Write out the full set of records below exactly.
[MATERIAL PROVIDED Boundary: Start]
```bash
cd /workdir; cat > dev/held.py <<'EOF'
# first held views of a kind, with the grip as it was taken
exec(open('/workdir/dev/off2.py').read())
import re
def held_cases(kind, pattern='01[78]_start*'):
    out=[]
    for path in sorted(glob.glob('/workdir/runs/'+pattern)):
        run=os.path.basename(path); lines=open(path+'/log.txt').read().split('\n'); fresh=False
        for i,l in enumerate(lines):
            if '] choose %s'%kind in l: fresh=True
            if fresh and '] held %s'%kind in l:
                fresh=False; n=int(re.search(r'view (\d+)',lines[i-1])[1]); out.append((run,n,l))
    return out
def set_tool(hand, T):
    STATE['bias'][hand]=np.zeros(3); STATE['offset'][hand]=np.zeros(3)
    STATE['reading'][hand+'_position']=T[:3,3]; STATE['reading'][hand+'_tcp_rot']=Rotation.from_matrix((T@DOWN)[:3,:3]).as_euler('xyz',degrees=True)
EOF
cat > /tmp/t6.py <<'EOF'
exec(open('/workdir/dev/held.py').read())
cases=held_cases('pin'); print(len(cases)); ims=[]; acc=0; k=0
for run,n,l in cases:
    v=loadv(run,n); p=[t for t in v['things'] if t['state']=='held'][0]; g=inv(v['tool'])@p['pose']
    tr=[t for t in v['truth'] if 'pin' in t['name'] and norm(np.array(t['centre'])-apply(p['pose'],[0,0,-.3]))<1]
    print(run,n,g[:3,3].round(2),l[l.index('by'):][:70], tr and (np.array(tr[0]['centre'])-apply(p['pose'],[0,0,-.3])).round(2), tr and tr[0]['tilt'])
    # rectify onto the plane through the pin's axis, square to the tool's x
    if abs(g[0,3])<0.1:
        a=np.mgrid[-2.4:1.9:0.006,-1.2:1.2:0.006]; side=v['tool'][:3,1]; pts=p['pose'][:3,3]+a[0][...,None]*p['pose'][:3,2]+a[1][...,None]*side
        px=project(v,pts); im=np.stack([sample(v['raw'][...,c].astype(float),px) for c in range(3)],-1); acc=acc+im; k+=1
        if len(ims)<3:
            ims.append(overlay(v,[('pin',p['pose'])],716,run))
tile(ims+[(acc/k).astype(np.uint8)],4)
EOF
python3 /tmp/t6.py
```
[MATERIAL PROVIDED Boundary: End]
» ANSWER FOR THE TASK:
```bash
cd /workdir; cat > dev/held.py <<'EOF'
# first held views of a kind, with the grip as it was taken
exec(open('/workdir/dev/off2.py').read())
import re
def held_cases(kind, pattern='01[78]_start*'):
    out=[]
    for path in sorted(glob.glob('/workdir/runs/'+pattern)):
        run=os.path.basename(path); lines=open(path+'/log.txt').read().split('\n'); fresh=False
        for i,l in enumerate(lines):
            if '] choose %s'%kind in l: fresh=True
            if fresh and '] held %s'%kind in l:
                fresh=False; n=int(re.search(r'view (\d+)',lines[i-1])[1]); out.append((run,n,l))
    return out
def set_tool(hand, T):
    STATE['bias'][hand]=np.zeros(3); STATE['offset'][hand]=np.zeros(3)
    STATE['reading'][hand+'_position']=T[:3,3]; STATE['reading'][hand+'_tcp_rot']=Rotation.from_matrix((T@DOWN)[:3,:3]).as_euler('xyz',degrees=True)
EOF
cat > /tmp/t6.py <<'EOF'
exec(open('/workdir/dev/held.py').read())
cases=held_cases('pin'); print(len(cases)); ims=[]; acc=0; k=0
for run,n,l in cases:
    v=loadv(run,n); p=[t for t in v['things'] if t['state']=='held'][0]; g=inv(v['tool'])@p['pose']
    tr=[t for t in v['truth'] if 'pin' in t['name'] and norm(np.array(t['centre'])-apply(p['pose'],[0,0,-.3]))<1]
    print(run,n,g[:3,3].round(2),l[l.index('by'):][:70], tr and (np.array(tr[0]['centre'])-apply(p['pose'],[0,0,-.3])).round(2), tr and tr[0]['tilt'])
    # rectify onto the plane through the pin's axis, square to the tool's x
    if abs(g[0,3])<0.1:
        a=np.mgrid[-2.4:1.9:0.006,-1.2:1.2:0.006]; side=v['tool'][:3,1]; pts=p['pose'][:3,3]+a[0][...,None]*p['pose'][:3,2]+a[1][...,None]*side
        px=project(v,pts); im=np.stack([sample(v['raw'][...,c].astype(float),px) for c in range(3)],-1); acc=acc+im; k+=1
        if len(ims)<3:
            ims.append(overlay(v,[('pin',p['pose'])],716,run))
tile(ims+[(acc/k).astype(np.uint8)],4)
EOF
python3 /tmp/t6.py
```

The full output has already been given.